Die Prognosen für die Lebensdauer von Gebäuden, Straßen
und Brücken sind immer problematisch, weil sie Jahrzehnte umfassen
müssen. In dieser Zeit unterliegen die Bauwerke sich ständig
verändernden Bedingungen. Vor 50 Jahren war das Verkehrsaufkommen
ein anderes als heute, und damit waren Straßen und Brücken
einer anderen Belastung ausgesetzt. Auch stellt sich die Frage der
Sicherheit von Bauwerken angesichts wachsender Terrorgefahr. "Moderne
Statik darf sich nicht mehr nur auf die klassischen Felder der Tragwerksberechnung
und -planung beschränken", sagt Petryna, "vielmehr
ist eine Diagnostik und fachliche Betreuung vorhandener Bausubstanz
gefragt." Das Problem sei, dass die Baunormen sich überwiegend
mit dem Neuzustand der Bauwerke beschäftigten und diesen damit
indirekt "ewige Jugend" verschreiben würden. Für
die Steuerung der Tragwerkslebensdauer fehlten jedoch wissenschaftlich
abgesicherte Verfahren, erläutert Petryna weiter. Genau darin
sieht er die Herausforderung für seine Arbeit.
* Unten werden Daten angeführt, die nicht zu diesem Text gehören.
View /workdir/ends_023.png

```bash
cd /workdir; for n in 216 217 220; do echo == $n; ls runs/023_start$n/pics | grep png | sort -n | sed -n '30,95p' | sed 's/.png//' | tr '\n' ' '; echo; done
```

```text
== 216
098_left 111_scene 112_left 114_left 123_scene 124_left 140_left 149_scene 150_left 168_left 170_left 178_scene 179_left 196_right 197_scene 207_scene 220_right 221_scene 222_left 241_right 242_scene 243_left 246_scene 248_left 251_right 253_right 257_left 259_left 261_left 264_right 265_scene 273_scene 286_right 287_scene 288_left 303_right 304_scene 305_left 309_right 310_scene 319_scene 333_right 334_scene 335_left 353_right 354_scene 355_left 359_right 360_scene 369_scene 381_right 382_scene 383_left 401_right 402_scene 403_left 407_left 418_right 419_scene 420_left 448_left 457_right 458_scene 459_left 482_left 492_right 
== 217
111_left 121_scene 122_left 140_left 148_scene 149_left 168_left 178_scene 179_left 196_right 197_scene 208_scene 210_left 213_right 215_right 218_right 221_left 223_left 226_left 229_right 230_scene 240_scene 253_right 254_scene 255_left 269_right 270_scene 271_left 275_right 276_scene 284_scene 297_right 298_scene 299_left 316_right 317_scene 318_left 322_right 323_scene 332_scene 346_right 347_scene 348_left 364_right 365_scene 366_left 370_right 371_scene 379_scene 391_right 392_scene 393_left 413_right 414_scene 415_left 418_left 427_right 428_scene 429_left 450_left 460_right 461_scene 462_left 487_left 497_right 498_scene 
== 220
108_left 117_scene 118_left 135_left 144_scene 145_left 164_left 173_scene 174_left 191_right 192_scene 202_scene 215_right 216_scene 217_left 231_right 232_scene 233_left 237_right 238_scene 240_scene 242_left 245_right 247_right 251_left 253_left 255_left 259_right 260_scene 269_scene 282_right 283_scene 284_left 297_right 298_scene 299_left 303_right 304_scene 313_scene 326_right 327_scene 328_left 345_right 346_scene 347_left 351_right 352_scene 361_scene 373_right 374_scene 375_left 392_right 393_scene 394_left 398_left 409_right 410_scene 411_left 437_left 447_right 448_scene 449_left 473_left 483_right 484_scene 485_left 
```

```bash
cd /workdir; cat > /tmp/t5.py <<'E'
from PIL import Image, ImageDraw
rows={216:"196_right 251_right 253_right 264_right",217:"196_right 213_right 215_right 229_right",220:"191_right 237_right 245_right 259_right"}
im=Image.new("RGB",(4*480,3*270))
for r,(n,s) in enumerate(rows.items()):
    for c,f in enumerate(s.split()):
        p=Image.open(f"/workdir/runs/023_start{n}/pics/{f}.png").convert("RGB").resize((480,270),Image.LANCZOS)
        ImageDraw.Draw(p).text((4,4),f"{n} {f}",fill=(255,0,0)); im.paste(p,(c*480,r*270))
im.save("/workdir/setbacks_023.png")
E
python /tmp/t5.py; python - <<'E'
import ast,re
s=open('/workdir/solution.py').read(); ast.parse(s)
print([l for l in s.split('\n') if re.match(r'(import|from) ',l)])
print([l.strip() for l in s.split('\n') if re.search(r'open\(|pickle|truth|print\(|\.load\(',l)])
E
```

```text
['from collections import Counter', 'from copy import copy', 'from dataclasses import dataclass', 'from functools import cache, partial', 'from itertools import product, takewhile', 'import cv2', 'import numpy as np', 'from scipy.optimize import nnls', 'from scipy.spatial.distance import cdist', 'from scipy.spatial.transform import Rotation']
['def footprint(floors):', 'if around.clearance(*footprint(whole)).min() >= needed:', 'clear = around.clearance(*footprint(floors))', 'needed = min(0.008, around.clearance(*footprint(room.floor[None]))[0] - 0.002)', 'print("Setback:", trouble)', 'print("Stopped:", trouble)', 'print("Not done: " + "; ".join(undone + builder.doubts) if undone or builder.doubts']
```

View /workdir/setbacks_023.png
Tragstrukturen aller Art von der Mikro- bis zur Megaebene stehen
deshalb im Fokus seiner Interessen. Die Instabilität kleinster
Verbundstrukturen im Materialinneren erklärt beispielsweise,
warum manche Baustoffe extrem dehnbar bleiben, während andere
ohne Vorankündigung durch Sprödbruch versagen. Auf der
anderen Seite benötigt man manchmal Untersuchungen zu Gebäuden
einer ganzen Region, zum Beispiel sämtlicher der rund eine
Million Bauten im Istanbuler Raum, um diese in kurzer Zeit erdbebensicher
zu machen.
Der wissenschaftliche Weg führte Yuri Petryna aus der Ukraine
nach Deutschland. Sein Studium des Bauingenieurwesens absolvierte
er in Kiew. Dort promovierte er auf dem Gebiet Strukturmechanik
über dynamische Stabilität und chaotische Schwingungen
dünnwandiger Konstruktionen. Internationale Anerkennung fand
er 1996 mit dem Forschungsstipendium der Alexander von Humboldt-Stiftung
an der Ruhr-Universität Bochum. 2004 habilitierte er sich.
Von seinen weltweiten Kontakten, seinen Kenntnissen und Erfahrungen
profitieren nun auch die Studierenden der TU Berlin.